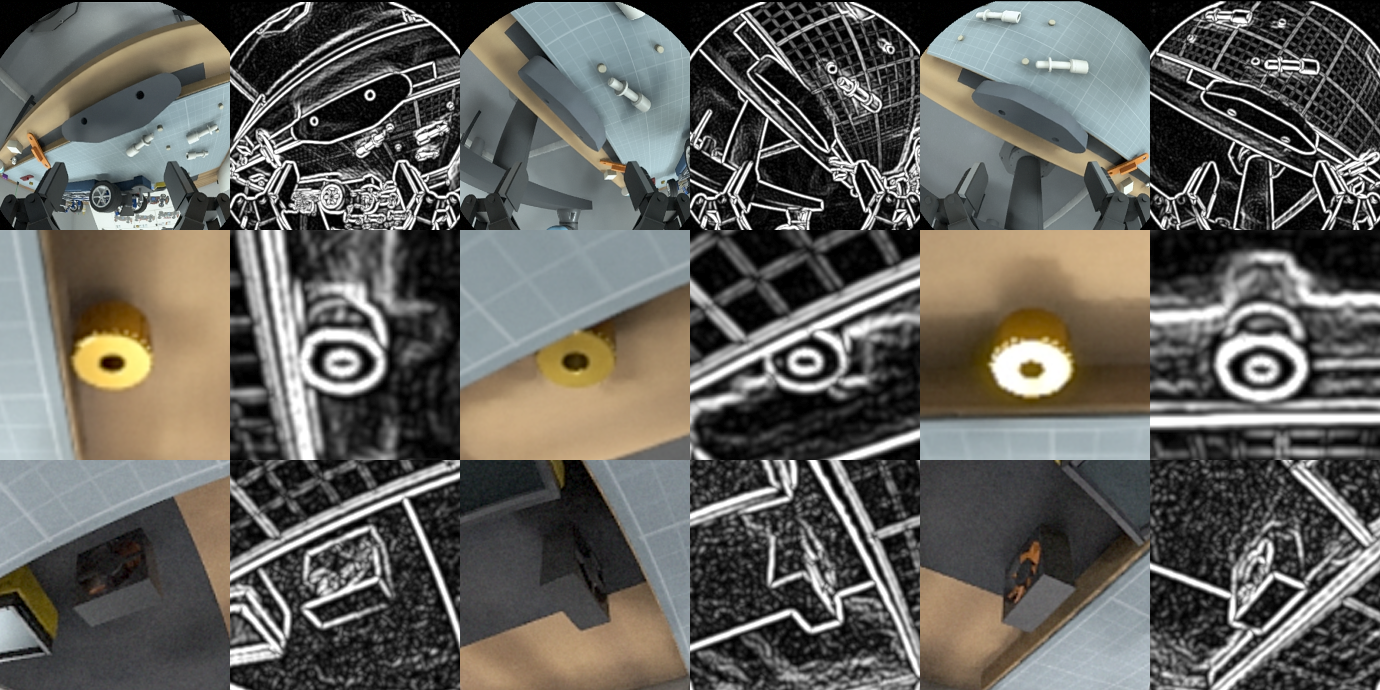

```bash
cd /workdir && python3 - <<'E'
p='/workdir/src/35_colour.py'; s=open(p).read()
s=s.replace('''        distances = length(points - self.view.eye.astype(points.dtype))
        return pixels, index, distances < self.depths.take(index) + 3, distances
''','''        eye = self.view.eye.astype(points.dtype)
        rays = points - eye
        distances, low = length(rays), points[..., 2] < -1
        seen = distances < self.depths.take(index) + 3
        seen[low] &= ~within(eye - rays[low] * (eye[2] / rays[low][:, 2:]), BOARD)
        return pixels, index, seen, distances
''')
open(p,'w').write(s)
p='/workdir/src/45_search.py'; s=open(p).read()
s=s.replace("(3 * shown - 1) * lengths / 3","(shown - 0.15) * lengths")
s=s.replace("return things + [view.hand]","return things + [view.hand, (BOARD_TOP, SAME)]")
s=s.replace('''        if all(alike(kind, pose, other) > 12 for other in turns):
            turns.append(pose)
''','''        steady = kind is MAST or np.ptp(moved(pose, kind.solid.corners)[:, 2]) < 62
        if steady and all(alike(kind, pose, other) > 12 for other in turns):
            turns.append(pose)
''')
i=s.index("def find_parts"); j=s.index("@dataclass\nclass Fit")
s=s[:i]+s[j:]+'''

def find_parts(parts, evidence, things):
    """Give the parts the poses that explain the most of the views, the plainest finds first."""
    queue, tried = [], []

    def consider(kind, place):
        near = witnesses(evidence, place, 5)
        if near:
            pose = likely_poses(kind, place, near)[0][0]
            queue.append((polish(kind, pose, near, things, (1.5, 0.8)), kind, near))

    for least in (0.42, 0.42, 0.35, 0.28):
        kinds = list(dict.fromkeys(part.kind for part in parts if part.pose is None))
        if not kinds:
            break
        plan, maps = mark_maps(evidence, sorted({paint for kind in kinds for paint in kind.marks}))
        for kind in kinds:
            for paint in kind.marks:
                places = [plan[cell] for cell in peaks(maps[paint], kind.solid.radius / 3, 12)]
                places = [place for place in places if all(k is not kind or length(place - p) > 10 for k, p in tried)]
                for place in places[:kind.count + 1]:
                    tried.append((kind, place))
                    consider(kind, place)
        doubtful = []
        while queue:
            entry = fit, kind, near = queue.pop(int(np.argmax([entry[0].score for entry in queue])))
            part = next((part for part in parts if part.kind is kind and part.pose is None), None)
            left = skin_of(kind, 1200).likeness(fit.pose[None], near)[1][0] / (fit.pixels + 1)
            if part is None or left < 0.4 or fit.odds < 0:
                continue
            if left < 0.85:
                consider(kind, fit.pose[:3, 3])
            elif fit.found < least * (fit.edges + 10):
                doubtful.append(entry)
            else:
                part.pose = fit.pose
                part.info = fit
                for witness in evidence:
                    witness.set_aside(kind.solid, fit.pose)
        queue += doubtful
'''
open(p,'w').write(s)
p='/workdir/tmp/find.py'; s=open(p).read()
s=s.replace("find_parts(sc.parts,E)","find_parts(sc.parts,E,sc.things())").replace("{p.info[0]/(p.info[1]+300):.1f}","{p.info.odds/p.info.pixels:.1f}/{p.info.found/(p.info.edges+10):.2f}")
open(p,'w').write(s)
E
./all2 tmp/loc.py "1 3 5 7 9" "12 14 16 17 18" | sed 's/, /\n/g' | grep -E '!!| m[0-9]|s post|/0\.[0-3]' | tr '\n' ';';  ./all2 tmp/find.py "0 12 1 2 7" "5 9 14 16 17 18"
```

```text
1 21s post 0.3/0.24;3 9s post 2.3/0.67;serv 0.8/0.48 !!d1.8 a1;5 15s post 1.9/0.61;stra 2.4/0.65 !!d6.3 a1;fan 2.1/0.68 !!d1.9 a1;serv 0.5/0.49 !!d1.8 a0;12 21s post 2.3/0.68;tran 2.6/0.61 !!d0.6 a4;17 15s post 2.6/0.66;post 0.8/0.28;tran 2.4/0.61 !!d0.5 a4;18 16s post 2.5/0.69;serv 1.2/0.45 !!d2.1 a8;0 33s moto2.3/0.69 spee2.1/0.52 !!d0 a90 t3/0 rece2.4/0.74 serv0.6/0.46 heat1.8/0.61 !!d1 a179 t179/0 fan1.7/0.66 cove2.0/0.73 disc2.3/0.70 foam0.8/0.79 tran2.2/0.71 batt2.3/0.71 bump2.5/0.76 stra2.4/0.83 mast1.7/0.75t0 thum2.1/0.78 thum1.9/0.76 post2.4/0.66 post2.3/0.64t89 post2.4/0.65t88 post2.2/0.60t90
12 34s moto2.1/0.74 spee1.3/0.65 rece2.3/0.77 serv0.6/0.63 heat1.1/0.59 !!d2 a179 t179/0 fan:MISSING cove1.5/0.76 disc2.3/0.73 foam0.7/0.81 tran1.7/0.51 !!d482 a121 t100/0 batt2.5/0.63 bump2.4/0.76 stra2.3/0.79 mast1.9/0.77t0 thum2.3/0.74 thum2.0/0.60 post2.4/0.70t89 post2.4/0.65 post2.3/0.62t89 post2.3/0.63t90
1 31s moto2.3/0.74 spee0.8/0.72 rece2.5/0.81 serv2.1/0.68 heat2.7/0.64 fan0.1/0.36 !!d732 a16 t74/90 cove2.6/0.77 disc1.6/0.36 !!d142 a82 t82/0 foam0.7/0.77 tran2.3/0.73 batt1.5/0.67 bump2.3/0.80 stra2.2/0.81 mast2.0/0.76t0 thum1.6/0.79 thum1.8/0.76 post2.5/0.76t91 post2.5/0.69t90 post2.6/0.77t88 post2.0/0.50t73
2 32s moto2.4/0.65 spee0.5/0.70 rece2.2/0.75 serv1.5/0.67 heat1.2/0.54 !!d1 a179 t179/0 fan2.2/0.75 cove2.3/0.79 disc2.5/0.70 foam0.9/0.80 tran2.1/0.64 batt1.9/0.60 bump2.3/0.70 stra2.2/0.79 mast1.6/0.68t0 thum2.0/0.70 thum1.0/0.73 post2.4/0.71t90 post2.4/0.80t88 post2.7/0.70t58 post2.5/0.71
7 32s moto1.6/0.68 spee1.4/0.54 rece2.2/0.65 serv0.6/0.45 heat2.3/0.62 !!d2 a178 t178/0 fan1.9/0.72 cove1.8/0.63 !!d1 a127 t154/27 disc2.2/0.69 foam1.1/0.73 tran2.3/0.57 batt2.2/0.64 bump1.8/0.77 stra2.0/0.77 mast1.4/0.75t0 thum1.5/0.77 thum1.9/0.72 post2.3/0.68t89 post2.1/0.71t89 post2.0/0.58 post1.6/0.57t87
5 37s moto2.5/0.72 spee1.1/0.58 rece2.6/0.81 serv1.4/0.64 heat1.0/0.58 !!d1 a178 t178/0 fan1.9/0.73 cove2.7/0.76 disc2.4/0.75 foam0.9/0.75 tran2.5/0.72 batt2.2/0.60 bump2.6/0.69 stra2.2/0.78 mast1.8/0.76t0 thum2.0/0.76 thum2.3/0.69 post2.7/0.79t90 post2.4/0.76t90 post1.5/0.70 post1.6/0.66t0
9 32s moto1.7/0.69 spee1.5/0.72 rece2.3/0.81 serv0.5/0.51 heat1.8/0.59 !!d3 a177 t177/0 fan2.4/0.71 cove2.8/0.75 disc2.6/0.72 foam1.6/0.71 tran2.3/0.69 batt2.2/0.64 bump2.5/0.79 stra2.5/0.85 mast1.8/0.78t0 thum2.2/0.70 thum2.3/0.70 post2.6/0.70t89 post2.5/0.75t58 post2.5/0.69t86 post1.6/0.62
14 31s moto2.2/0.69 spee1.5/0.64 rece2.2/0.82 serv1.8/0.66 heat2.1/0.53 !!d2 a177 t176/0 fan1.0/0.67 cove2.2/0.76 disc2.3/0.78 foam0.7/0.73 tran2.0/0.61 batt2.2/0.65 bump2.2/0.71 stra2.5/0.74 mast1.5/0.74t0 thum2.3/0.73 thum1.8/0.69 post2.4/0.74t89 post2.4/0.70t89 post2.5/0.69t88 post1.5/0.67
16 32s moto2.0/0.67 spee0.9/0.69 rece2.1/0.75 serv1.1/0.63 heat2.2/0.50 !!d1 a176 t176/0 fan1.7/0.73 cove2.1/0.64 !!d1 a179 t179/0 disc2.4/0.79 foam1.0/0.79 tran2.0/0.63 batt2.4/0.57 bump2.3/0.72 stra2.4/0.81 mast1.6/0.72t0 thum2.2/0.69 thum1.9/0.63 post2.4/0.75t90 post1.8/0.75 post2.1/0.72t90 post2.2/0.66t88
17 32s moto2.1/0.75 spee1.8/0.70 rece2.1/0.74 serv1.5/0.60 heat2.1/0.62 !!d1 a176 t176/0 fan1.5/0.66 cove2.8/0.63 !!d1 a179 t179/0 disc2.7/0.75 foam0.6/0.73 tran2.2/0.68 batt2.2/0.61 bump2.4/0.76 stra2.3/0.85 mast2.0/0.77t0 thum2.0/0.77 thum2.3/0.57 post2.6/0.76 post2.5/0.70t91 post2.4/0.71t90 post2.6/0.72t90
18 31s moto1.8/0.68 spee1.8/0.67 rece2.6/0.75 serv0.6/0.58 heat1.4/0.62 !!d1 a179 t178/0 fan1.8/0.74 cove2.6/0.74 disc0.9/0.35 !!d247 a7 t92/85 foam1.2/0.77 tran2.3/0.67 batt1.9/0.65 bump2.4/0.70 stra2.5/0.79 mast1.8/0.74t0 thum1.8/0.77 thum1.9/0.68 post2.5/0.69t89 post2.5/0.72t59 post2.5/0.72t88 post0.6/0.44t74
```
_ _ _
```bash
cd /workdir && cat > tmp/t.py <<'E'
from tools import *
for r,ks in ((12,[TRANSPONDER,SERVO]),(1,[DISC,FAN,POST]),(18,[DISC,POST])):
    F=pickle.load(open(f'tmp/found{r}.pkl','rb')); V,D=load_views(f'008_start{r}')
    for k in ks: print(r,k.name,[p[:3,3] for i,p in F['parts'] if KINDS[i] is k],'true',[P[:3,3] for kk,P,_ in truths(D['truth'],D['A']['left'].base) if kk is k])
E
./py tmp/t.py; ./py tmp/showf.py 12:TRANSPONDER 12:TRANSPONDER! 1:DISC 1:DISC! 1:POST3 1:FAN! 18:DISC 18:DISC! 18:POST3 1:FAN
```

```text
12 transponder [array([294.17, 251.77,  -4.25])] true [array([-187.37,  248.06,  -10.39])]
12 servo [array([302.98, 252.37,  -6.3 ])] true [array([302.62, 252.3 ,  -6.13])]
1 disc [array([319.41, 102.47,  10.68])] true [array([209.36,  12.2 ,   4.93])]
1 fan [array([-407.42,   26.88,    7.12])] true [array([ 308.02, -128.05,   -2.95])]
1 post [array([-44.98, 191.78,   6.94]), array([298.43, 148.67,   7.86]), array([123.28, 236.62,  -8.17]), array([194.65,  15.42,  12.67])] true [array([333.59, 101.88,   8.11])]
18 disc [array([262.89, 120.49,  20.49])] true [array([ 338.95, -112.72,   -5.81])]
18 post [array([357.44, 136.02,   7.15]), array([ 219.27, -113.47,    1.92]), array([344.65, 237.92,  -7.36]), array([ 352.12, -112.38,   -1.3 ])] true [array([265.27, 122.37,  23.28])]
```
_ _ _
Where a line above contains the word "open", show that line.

p='/workdir/src/35_colour.py'; s=open(p).read()
open(p,'w').write(s)
p='/workdir/src/45_search.py'; s=open(p).read()
open(p,'w').write(s)
p='/workdir/tmp/find.py'; s=open(p).read()
open(p,'w').write(s)
    F=pickle.load(open(f'tmp/found{r}.pkl','rb')); V,D=load_views(f'008_start{r}')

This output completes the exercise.